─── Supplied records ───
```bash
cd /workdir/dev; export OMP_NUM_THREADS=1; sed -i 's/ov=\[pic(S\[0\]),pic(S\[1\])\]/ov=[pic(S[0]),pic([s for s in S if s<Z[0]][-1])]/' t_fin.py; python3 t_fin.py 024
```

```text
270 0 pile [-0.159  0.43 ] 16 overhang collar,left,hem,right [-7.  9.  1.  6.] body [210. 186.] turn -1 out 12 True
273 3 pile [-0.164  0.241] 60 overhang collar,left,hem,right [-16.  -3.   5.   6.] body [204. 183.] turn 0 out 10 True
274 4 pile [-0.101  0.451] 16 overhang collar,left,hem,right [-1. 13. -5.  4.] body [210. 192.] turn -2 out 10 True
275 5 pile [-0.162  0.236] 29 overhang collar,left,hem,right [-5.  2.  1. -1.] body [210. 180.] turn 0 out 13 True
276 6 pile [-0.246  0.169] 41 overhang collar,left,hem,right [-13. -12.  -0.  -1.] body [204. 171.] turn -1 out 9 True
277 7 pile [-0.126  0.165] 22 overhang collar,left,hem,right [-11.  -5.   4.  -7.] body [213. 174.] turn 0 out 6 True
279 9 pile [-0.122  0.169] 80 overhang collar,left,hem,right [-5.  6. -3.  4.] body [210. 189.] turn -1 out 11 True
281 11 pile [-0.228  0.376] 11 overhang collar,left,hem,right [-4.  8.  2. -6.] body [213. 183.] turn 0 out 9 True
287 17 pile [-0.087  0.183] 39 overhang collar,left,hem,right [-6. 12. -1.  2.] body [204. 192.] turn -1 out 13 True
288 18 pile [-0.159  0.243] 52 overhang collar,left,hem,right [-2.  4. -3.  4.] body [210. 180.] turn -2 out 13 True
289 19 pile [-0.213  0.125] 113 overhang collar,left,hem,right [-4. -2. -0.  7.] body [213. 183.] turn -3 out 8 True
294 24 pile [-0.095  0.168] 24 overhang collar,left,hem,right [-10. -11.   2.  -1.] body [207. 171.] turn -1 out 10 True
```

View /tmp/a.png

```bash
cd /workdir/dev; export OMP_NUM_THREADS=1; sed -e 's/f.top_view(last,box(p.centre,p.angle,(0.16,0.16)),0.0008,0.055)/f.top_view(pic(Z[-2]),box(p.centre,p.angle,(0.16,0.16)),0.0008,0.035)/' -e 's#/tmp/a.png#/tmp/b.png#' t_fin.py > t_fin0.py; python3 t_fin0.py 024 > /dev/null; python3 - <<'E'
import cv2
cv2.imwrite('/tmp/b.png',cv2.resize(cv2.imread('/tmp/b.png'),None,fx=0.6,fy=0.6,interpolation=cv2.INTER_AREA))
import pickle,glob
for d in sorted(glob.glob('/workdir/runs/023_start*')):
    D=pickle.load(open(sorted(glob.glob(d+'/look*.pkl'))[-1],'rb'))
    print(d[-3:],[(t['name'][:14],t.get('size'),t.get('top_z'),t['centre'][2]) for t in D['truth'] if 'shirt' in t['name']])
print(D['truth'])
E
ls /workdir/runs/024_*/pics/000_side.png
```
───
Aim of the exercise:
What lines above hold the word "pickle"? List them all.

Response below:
import pickle,glob
    D=pickle.load(open(sorted(glob.glob(d+'/look*.pkl'))[-1],'rb'))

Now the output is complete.